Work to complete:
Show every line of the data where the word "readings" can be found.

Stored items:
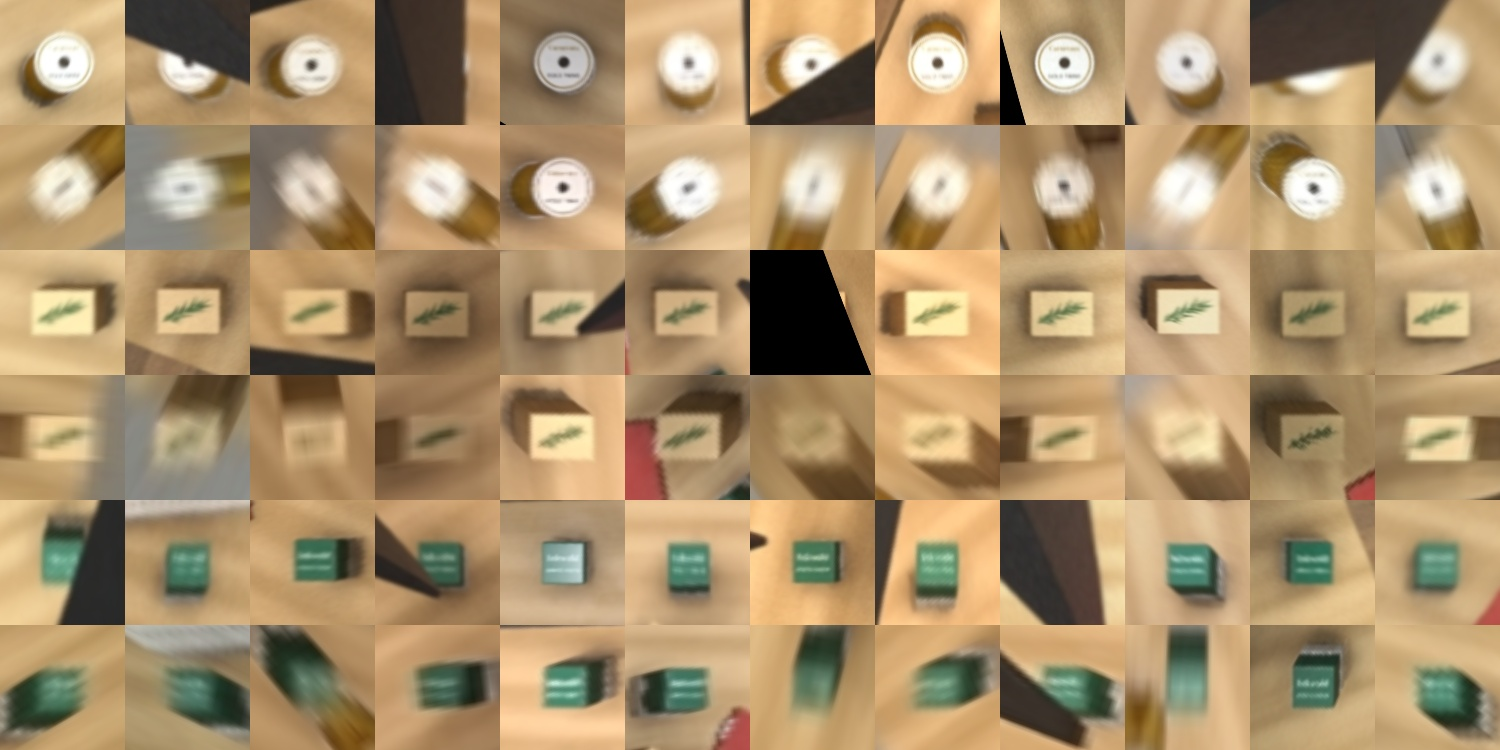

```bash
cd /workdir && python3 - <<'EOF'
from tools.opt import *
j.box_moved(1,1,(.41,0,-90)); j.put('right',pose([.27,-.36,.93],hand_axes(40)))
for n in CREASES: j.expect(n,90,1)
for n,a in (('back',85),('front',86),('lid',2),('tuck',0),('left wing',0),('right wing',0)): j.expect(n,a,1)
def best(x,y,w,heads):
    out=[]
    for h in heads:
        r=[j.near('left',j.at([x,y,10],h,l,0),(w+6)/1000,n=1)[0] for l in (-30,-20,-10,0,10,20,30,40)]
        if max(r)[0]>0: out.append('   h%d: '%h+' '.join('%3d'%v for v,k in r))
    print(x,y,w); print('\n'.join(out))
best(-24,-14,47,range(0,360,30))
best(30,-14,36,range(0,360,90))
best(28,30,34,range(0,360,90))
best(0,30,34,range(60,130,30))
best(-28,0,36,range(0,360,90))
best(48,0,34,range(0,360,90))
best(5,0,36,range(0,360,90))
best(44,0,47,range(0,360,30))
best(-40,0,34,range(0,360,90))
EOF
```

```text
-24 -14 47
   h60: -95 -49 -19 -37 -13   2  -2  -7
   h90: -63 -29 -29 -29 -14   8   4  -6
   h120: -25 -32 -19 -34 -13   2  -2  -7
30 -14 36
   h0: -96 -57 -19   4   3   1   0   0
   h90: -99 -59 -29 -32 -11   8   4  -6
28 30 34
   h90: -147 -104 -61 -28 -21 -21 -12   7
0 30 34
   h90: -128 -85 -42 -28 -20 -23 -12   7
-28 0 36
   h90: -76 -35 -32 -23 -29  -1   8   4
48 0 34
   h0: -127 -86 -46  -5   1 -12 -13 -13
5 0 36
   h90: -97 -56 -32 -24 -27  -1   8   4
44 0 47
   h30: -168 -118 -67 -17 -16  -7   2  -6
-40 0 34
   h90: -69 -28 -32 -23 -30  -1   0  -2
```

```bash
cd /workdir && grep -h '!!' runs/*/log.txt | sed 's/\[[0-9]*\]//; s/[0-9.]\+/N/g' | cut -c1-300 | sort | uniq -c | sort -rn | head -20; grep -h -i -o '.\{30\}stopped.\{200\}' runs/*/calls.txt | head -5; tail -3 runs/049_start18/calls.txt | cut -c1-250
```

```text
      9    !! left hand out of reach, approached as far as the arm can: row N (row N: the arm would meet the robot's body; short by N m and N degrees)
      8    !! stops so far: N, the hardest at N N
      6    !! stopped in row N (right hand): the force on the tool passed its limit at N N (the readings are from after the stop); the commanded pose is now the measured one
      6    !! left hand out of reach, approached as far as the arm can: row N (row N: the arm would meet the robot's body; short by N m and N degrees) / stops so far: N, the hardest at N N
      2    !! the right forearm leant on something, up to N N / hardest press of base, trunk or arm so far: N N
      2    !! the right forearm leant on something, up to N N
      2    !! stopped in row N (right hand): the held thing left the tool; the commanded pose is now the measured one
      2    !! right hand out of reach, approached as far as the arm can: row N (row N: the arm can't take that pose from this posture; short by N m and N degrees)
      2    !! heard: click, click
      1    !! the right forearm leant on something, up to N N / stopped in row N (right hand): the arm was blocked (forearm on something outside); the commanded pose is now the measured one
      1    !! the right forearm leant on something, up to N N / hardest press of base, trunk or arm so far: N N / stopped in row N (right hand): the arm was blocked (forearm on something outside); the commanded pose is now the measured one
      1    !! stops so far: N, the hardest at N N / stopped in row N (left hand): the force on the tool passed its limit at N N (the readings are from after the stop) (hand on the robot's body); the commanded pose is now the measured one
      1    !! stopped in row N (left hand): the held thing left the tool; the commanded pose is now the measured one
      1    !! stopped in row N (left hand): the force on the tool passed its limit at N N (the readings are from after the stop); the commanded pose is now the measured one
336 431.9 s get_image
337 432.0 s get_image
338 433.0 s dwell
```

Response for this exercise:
      6    !! stopped in row N (right hand): the force on the tool passed its limit at N N (the readings are from after the stop); the commanded pose is now the measured one
      1    !! stops so far: N, the hardest at N N / stopped in row N (left hand): the force on the tool passed its limit at N N (the readings are from after the stop) (hand on the robot's body); the commanded pose is now the measured one
      1    !! stopped in row N (left hand): the force on the tool passed its limit at N N (the readings are from after the stop); the commanded pose is now the measured one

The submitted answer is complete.